A Moving Blog

Occasional celluloid musings from BarryG

Sunday 28 November 2010

Matador, The

Documentaries are usually vanity projects: funding difficulties necessitate their being movie-makers' financially unrewarding labours of love or sponsored productions. So it's natural to assume that a Spanish bullfighter's management company funded The Matador, covering three years in the life of an ambitious young man.


In 2003, Granada-born David Fandila (El Fandi), a top-rated 21-year-old set out to be a top ranker. His voice-over interview comments note that most matadors only have six or seven years at their peak and that's when millions can be earned. Fandila's target was appearances at 100 corridas in Spain or South America in one year, a feat only achieved by a dozen other matadors during the ritual sport's recorded history.

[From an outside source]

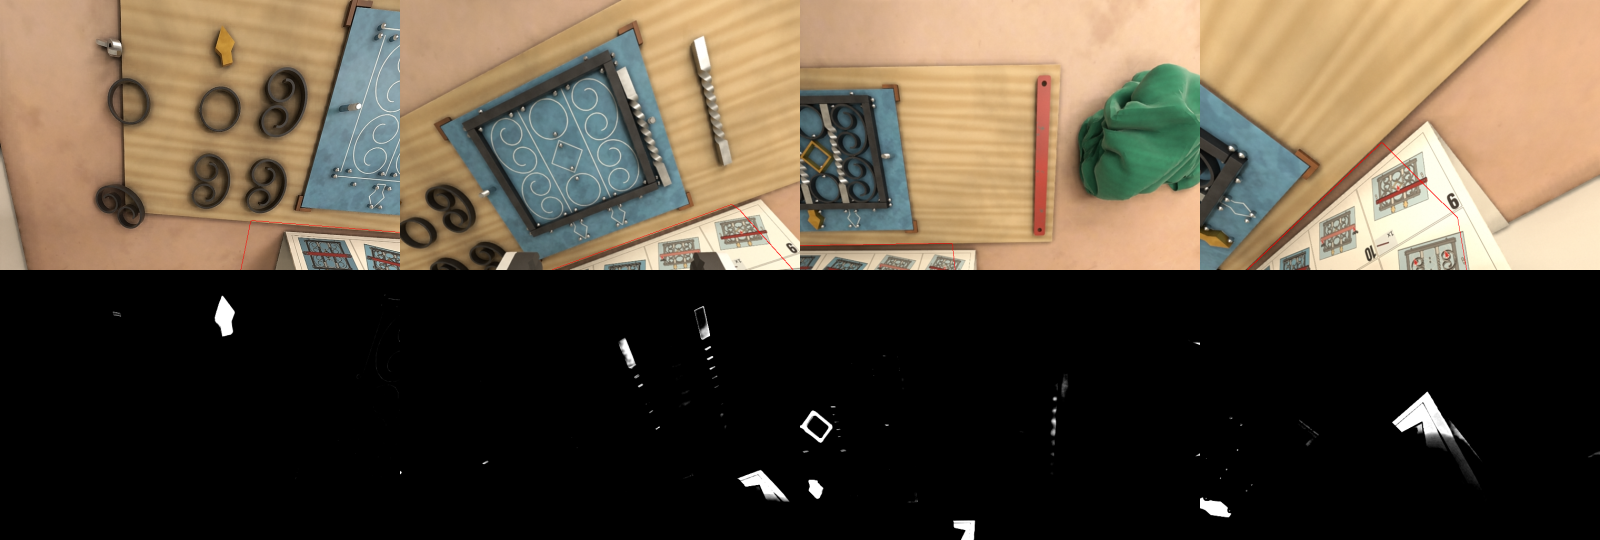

One of them, with whom Fandila often co-starred, was Enrique Ponce, a box-office champion who broke the 100-plus record ten times running. A non-aficiando can sense, from the brief extracts shown, that the older Ponce had a calm, classical style of choreography and posing in the ring. Fandila's youth only partly explains his faster, flashier temperament.

Outside the ring, however, he's portrayed as a quietly determined professional, wanting to achieve the glory that had eluded his corrida-crazy family for four generations. Fandila had aped matador moves at the age of four; a family video shows him as an eight-year-old going through the motions with a calf. He and his more reserved brother were well schooled in competitiveness, becoming members of the national ski team. The brother became his personal assistant when Fandila junior switched to bullfighting.

First-time director Stephen Higgins needed to collate material from various sources (family archives, film of El Fandi's early corridas and visit to Lima, B&W media prints, and interviews with the family, managers, bullfighting commentators and a girlfriend who appears only once for an al fresco family meal). Wisely, the production including comments from, and footage of, Spanish anti-bullfighting campaigners (and also sensibly employed a veteran documentary maker, Nina Gilden Seavey, to co-direct it).

Interviewees apologetically stress the sport's cultural, tradition-conscious values, and several corrida scenes do successfully illustrate the beautiful barbarity of a spectacular entertainment and people's ballet. Fandi's massive leg scar, presumably from an early goring, is unexplained, but the movie's audiences do see him tripped, poked, unclothed, and then badly gored by different bulls.

The latter goring occured during the third match in a home-city corrida in which he fought all six bulls. Proudly shooing away nervous ring personnel, he completes the kill, strides out and undergoes back-stage surgery, returning to the ring and fans' oles after 45 minutes to complete the corrida. That was in 2005, when he finally reached his 100-plus target and was the year's top-ranker matador (having appeared in 72 corridas in 2003 and 97 the next year).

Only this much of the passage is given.